A trajetória de Crowley é, por si só, um romance. Nascido em 1875, praticou todo tipo de ocultismo, misturando subversão e charlatanismo. Dizem seus biógrafos que, quando criança, costumava cuspir na água-benta para atrair a ira divina. Adulto, queria ser chamado de "Besta 666" (em referência ao Apocalipse) e, após freqüentar sociedades secretas da tradição Rosa Cruz, escreveu um livro de memórias cujo subtítulo nada modesto era "Uma Auto-Hagiografia" (ou seja, a autobiografia de um santo).
Batizadas de "Confissões", essas memórias seriam lidas por Fernando Pessoa, que identificou um erro no mapa astral de Crowley. Segue-se uma troca de correspondências entre os dois, culminando no desembarque de Crowley em Portugal, onde simula seu desaparecimento na Boca do Inferno (formação rochosa de Cascais), após deixar um enigmático bilhete para o poeta.
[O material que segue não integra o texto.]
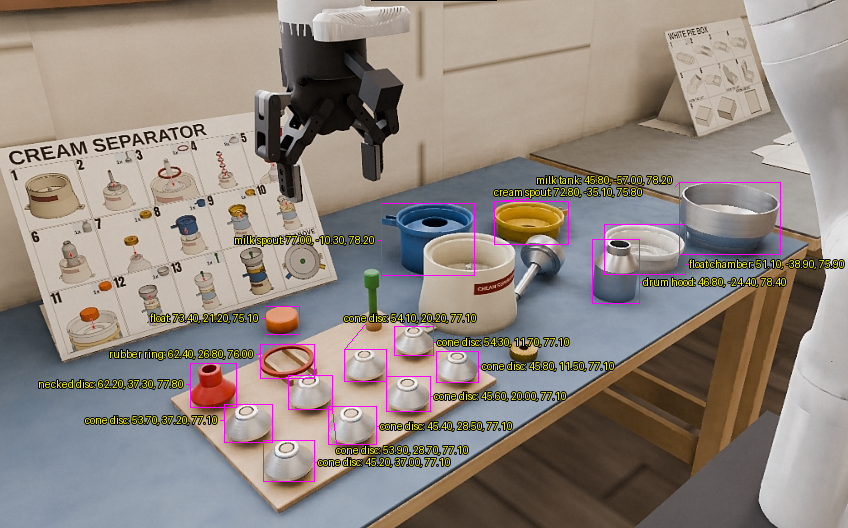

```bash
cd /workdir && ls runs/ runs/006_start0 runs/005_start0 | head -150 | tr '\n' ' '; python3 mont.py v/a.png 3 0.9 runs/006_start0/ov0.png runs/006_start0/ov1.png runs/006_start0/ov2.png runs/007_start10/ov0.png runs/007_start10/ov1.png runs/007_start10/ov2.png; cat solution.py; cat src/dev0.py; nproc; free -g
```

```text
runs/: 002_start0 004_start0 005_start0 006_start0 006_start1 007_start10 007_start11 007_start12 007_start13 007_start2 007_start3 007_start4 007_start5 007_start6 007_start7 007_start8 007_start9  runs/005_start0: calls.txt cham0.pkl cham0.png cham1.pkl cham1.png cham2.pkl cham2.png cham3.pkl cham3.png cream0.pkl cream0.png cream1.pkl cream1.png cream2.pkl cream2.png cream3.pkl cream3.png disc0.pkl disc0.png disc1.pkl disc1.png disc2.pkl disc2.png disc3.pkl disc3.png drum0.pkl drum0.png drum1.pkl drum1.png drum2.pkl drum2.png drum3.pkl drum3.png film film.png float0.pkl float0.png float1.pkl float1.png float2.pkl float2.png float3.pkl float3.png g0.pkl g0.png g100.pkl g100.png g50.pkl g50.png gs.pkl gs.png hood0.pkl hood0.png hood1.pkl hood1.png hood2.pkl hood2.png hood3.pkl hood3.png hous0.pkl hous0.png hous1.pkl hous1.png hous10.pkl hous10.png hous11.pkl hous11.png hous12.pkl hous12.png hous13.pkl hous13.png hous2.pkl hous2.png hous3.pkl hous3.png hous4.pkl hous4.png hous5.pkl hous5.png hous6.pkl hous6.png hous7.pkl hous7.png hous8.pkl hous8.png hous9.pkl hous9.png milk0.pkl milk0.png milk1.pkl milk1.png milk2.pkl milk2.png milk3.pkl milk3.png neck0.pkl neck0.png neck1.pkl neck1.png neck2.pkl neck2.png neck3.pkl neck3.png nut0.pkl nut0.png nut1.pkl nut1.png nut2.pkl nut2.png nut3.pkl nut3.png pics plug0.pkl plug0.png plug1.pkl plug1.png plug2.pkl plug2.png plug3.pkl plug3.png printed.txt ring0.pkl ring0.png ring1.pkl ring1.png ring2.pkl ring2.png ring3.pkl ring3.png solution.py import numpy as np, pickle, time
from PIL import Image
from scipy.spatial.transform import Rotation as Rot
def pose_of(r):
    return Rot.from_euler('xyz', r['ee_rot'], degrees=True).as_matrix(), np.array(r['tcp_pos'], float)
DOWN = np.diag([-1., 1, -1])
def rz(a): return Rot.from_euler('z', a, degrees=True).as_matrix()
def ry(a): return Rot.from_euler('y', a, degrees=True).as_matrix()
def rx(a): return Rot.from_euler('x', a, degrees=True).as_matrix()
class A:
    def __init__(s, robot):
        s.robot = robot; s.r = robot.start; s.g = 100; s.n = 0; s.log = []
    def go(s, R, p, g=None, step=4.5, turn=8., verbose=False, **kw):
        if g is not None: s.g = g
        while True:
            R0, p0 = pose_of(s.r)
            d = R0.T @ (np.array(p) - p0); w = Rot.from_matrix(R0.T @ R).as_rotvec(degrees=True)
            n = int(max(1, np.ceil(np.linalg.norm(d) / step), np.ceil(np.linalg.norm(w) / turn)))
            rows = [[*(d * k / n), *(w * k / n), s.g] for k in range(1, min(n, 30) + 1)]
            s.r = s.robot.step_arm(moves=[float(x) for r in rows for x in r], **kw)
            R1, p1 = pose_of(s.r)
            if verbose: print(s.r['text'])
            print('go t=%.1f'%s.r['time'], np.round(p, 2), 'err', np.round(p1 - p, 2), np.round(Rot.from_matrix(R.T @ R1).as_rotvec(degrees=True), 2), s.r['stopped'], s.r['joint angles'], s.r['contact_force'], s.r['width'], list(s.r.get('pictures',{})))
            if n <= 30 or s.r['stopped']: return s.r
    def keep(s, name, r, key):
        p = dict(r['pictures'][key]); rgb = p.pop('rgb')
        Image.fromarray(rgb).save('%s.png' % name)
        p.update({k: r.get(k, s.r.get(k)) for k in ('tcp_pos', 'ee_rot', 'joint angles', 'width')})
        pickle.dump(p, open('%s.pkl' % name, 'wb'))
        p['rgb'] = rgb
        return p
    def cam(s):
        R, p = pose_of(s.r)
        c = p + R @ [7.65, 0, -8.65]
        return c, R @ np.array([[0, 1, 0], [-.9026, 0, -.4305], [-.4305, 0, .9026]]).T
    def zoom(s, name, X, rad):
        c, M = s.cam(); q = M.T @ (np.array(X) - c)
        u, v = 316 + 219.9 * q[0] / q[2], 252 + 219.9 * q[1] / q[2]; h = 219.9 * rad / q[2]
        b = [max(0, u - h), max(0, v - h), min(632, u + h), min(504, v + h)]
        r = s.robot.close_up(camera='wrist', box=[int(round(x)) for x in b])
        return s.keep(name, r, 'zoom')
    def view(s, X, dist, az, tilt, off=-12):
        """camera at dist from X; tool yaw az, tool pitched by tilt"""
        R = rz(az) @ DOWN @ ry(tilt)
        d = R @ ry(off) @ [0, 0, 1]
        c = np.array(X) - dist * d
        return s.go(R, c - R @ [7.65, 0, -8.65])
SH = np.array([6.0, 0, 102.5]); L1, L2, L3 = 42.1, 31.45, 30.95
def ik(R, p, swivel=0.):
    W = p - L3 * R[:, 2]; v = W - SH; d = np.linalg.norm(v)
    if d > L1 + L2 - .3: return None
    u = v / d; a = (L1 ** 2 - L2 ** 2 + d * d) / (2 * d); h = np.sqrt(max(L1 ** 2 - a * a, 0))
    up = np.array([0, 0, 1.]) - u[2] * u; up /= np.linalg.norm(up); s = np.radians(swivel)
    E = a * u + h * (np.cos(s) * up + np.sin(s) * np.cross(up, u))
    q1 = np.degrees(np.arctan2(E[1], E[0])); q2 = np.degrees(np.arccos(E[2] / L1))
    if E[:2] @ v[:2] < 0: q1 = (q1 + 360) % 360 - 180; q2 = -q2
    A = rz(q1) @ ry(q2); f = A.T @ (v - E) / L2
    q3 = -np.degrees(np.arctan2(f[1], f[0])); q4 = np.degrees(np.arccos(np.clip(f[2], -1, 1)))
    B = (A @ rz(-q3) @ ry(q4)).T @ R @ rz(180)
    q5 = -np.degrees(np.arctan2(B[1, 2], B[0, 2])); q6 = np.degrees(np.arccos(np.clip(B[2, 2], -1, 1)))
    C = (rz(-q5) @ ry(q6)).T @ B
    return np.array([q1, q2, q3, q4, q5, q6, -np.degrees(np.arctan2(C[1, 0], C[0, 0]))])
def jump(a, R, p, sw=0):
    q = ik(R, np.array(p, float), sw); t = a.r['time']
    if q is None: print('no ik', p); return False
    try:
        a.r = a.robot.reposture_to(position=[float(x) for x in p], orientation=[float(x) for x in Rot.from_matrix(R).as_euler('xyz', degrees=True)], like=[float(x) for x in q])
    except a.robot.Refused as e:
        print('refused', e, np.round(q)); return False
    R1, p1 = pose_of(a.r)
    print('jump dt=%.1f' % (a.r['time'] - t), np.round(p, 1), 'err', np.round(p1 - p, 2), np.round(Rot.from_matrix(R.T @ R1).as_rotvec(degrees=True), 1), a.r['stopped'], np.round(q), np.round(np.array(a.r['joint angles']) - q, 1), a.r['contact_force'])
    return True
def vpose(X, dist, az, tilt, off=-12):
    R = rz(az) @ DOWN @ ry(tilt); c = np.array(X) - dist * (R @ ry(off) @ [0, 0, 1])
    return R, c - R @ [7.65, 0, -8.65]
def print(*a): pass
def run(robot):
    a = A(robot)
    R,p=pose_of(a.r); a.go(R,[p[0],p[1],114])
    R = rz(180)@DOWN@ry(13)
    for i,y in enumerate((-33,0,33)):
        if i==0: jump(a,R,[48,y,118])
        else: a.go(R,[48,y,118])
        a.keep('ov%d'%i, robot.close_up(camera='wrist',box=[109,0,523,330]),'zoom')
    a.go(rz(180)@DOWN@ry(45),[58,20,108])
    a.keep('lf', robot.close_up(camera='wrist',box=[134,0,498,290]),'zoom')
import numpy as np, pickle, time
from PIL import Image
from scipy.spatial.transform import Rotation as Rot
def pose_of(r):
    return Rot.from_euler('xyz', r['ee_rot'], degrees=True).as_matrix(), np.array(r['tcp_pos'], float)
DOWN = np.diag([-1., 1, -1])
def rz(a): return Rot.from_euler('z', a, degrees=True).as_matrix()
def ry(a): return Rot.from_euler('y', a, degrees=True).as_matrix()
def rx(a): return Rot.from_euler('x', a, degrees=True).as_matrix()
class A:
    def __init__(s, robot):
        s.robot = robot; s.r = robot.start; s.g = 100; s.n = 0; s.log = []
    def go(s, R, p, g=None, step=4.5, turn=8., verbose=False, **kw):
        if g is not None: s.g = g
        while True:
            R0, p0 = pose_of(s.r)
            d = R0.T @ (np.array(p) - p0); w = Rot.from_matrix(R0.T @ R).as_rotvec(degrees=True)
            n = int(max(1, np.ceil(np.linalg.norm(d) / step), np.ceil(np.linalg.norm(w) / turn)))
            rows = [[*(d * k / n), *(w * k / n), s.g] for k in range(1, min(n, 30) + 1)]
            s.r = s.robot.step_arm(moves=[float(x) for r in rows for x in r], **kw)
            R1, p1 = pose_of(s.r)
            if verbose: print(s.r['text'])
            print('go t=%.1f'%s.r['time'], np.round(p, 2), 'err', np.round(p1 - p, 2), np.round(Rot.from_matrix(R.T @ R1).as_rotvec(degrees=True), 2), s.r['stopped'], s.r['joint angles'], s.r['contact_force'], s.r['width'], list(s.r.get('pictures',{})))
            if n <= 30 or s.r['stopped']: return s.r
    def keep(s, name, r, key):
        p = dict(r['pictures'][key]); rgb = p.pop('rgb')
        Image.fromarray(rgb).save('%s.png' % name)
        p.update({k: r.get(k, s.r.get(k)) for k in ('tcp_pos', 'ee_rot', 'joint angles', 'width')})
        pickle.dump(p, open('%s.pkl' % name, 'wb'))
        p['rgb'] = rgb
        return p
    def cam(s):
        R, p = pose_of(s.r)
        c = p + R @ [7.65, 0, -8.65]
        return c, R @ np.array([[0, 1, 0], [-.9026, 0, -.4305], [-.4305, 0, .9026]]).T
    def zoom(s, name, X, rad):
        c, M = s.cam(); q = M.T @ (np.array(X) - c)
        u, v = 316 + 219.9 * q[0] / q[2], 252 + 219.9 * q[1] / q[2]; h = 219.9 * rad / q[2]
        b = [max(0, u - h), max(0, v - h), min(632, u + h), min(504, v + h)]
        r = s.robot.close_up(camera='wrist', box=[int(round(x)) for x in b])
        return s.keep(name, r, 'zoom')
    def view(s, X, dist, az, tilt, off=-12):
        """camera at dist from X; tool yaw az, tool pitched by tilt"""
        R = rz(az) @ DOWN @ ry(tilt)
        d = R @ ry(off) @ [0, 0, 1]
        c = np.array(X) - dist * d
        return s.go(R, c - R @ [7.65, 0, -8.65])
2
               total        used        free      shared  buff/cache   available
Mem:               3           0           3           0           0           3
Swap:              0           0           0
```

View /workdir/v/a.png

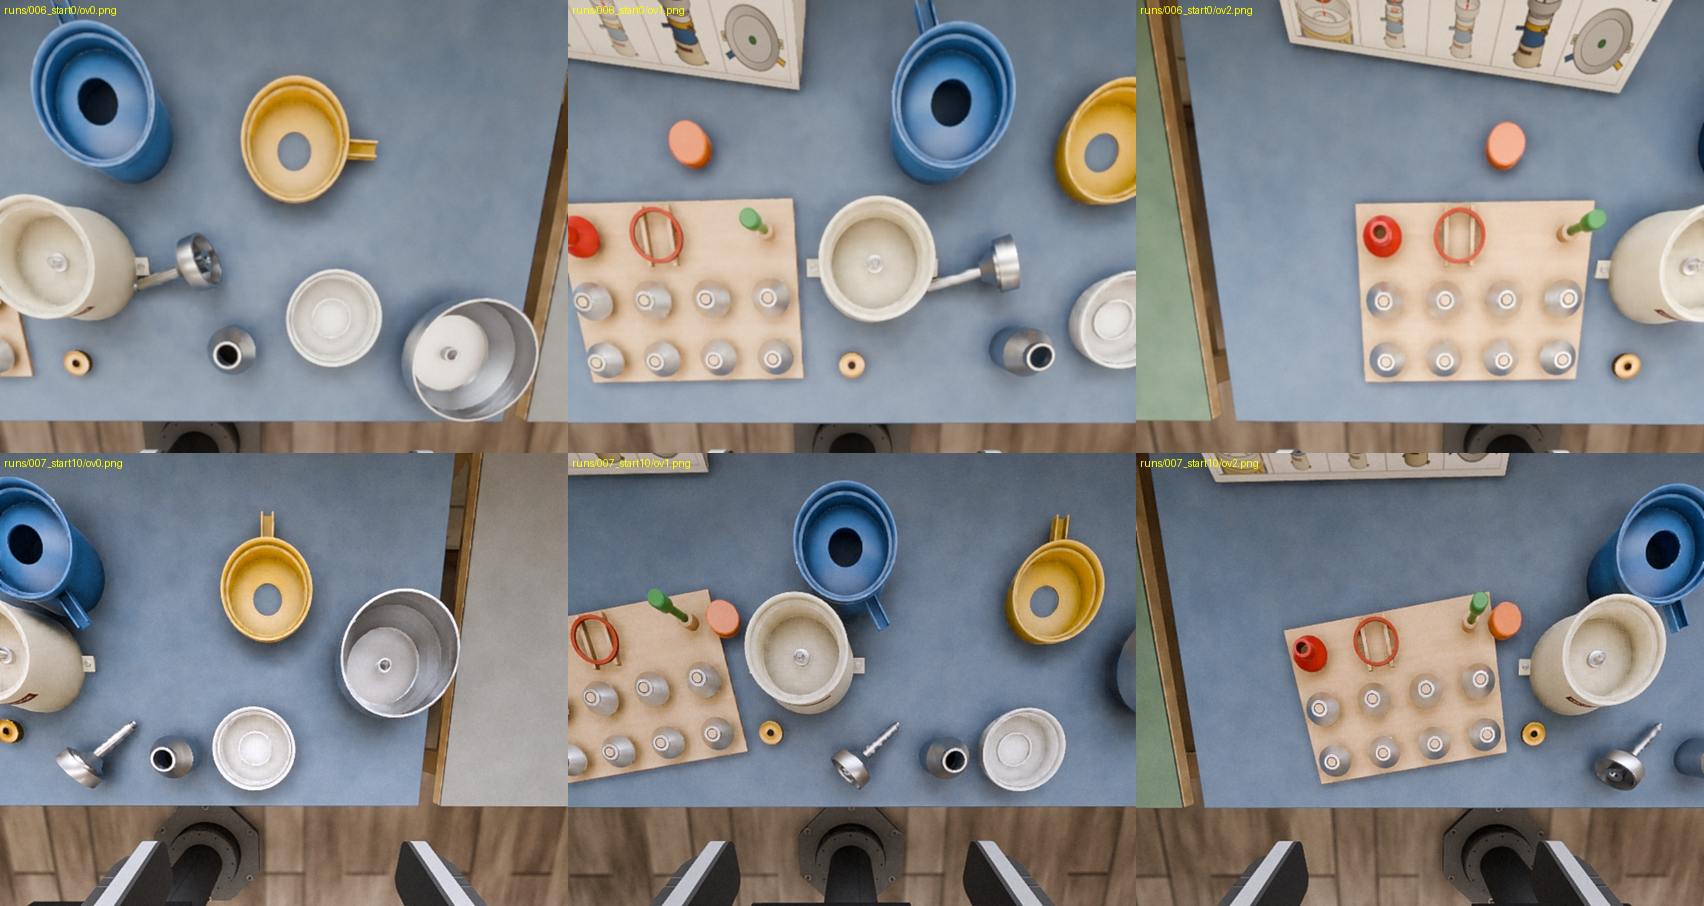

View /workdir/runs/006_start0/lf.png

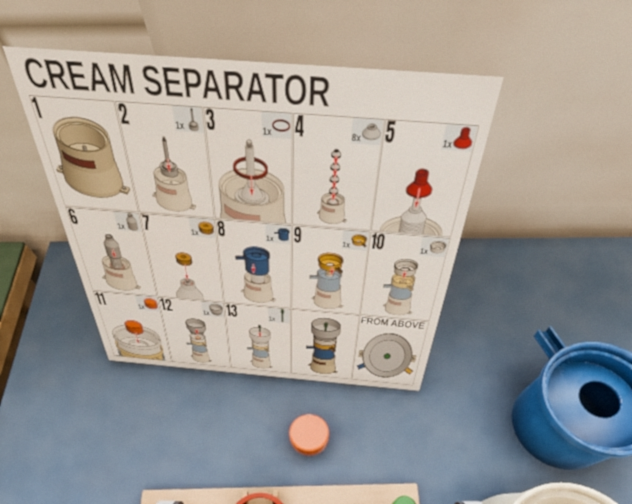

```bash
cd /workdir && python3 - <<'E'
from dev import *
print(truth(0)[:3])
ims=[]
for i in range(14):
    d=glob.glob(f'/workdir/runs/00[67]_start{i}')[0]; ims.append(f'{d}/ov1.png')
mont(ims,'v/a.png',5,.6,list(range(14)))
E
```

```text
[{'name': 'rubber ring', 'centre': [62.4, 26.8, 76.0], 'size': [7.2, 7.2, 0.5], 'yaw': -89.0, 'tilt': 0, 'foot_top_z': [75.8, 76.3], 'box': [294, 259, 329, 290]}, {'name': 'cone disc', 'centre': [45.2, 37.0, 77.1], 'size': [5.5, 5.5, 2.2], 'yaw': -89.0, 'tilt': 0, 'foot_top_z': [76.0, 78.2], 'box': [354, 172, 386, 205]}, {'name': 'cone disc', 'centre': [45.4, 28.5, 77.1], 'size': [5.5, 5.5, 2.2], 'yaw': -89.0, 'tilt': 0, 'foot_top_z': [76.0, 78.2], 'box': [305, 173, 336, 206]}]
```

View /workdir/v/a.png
Por mais inverossímil que seja, isso é rigorosamente verdade e ressurge de forma romanceada no livro de Marmelo. A partir desses dados, porém, ele mistura traços biográficos das duas personagens, transformando o livro numa rede de citações ocultas que fará as delícias dos decifradores.
Assim, Crowley (que Marmelo estranhamente grafa "Crawley") surge como última reencarnação de um conde siciliano que, depois de peregrinações pelo Oriente Médio e de fundar em Viena a Ordem Maçônica Egipcíaca, acaba seus dias em Roma, onde morre na prisão suspirando a frase "Quero acabar entre as rosas, porque as amei na infância".
Ocorre que este é o primeiro verso de um poema de Álvaro de Campos, um dos heterônimos de Pessoa. Ou seja, o "antepassado" do mago é também precursor de um desses poetas imaginários, com biografia e obra autônoma, que o escritor português inventou para expressar a pluralidade da experiência moderna.
De resto, as simpatias de Pessoa por astrologia, teosofia e ciências ocultas (a ponto de ter criado como "alter ego" o astrólogo Rafael Baldaya) sugerem que os heterônimos eram fantasmas bem reais, aos quais Marmelo acrescenta mais um: o fantasma do homossexualismo, que estaria revelado nas cartas desaparecidas que ele escreveu para o poeta suicida Mário de Sá-Carneiro -cartas que, em mais um cruzamento entre verdade e ficção, estariam em poder de Crowley.
Não bastasse essa barafunda, Marmelo introduz outro elemento. Segundo nota introdutória, a narrativa do encontro de Pessoa com Crowley seria um romance inacabado, cujos manuscritos tinham sido encontrados nos escombros de um prédio, no Porto, ao lado de um diário em que o autor comentava seu projeto.
"Os Fantasmas..." alterna, portanto, a história romanesca e trechos do diário -e é aqui que aparece a parte criminosa da trama, pois o anônimo autor é, como o mago inglês, um charlatão sedento de fama, que vai cometendo assassinatos à maneira de um "serial killer", deixando nas mãos de suas vítimas trechos de poemas de Pessoa e de escritos de Crowley, de modo a chamar a atenção para o romance em gestação.
Seria um outro tipo de crime revelar o desfecho de um livro de suspense. Resta torcer, portanto, que a Companhia das Letras publique por aqui essa intrincada e envolvente versão lusitana de "Literatura ou Morte".


Os Fantasmas de Pessoa
    
Autor: Manuel Jorge Marmelo
Editora: Asa
Quanto: 10 euros (cerca de R$ 36); 128 págs.